Friday, May 19, 2006


Virtual youth is only a website away. Myspace.com makes it possible, according to the Los Angeles Times, to act like an adolescent no matter how old you are. I don't know about you, but adolescence was soooo much fun! It's kinda scary that there's a cyber-world for such behavior.

Caution, not for the faint of heart or anyone whose memories of middle-school angst still cause serious depression: "LET'S begin with an exercise. First, name the eight most important people in your life Â? friends, family, rock stars. These are your Top 8. Now rank those people in order of importance. Finally, send a copy of this list to everybody you know, including people who didn't make the cut. Be careful not to hurt the wrong feelings, or you may end up getting bumped from other people's Top 8s."

OUCH! Not on the list? Not picked for the team? Why do I want to think about this?

I've always thought adolescent human beings should inhabit another planet. Isn't that why we are exploring Mars? One planet may not be big enough. "There are more than 76 million people on MySpace (about 270,000 join daily), and Anderson [president of MySpace] wants to expand the MySpace experience until the entire Net rests within it." Anderson claims, "That's the goal and ambition. Almost all the things you can do online can be enhanced by the social structure of MySpace."

Key word=ALMOST. And almost all the things you can do in real life you can do virtually online.

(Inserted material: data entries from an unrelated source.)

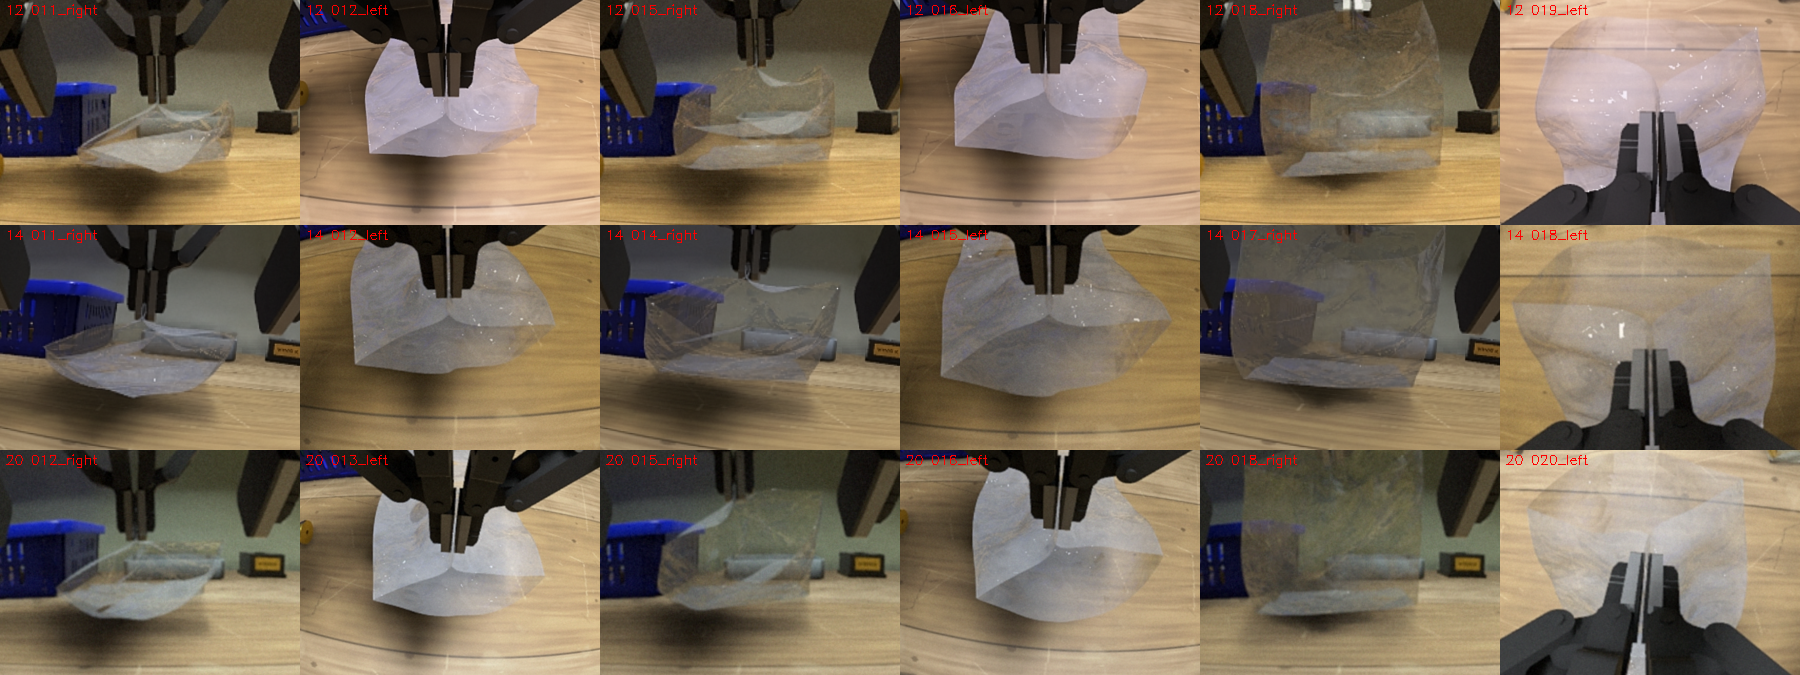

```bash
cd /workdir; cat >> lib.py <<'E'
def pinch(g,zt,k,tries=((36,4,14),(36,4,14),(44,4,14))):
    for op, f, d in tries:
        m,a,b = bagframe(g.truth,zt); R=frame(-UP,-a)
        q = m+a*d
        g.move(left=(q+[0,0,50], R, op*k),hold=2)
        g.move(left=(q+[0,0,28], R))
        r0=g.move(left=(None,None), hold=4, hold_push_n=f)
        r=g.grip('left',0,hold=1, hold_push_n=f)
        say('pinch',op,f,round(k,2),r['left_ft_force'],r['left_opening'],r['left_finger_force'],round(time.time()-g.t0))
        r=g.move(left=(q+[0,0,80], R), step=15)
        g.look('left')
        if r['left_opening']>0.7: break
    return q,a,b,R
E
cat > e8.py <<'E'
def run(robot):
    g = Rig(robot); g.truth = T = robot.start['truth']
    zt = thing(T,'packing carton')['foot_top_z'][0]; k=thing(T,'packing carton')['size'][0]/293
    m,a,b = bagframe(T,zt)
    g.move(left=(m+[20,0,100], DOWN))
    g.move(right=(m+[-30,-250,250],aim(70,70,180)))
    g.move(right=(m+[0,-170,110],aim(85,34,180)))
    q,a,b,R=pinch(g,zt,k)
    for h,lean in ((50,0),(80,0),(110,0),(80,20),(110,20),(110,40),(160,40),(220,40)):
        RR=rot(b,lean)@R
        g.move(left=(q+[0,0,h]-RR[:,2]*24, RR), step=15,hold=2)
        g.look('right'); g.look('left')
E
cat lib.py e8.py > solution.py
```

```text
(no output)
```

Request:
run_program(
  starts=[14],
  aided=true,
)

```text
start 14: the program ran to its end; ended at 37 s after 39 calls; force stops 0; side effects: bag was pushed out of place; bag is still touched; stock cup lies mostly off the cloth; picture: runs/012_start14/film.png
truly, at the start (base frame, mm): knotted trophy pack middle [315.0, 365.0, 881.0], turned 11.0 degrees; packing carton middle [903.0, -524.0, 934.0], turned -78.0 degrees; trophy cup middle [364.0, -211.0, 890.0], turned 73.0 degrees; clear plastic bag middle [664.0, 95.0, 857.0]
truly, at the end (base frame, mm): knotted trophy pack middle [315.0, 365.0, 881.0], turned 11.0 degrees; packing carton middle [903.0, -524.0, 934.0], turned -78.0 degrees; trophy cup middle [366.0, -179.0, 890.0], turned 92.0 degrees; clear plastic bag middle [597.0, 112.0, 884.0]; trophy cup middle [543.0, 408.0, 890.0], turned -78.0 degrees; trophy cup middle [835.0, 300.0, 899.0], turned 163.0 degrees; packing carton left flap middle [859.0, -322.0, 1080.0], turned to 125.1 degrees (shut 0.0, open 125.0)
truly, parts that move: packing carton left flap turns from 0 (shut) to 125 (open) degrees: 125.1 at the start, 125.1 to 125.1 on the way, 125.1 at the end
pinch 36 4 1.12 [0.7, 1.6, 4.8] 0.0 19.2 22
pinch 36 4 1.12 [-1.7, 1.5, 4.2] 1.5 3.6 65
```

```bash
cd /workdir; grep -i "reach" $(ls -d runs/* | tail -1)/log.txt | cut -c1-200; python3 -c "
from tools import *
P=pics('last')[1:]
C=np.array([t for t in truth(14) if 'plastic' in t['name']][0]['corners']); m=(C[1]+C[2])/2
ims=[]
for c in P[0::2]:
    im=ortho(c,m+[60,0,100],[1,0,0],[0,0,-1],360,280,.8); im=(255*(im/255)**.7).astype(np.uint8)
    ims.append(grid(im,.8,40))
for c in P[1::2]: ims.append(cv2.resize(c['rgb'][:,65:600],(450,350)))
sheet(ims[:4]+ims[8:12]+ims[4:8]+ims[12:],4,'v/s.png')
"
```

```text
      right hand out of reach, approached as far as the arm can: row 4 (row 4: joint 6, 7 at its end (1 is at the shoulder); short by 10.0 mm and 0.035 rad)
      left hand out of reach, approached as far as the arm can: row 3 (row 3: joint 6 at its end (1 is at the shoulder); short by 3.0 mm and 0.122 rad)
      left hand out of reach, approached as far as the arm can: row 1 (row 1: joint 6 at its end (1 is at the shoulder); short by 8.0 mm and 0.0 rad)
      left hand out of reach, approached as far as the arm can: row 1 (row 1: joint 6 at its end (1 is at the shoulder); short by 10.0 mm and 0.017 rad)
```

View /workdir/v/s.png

There are just some things we do not want to do or know other people are doing. "Social structure"? There's a dissertation in some sociology Ph.D. student's future.
Warning--Segue ahead

Speaking of sociologists, if you made it through adolescence with only slight scaring, you grew up to believe money can't buy happiness. And now studies prove this to be solidly true. Neither, it seems, can government help you to be happy. "Those who areskepticall about the capacity of a government to make us happy are sometimes advised to look at Bhutan, the absolute monarchy that has adopted the politics of happiness. This is the Buddhist kingdom that has forced more than 100,000 Hindus of Nepalese origin to leave the country. It may not be very democratic, but its track record on promoting happiness is second to none. In pursuit of this cause it has boldly banned wrestling and MTV." The point of life, according to experts who are happily studying our happiness quotas, is to accept what life offers, not necessarily searching for what makes us happy.

Professor Furedi, the segue above, capsulizes the study in this formula: "concern with prosperity and economic growth diminishes the quality of our emotional life and makes us unhappy." Thus, if you want to be happier, don't set your sights, your dreams, your hopes too high; in fact, lower them considerably, and you will be far happier. ["They argue that if we were more modest in our aspirations and lowered our expectations, we would be far happier people."]

Today, I think I'll hope for a Happy Meal.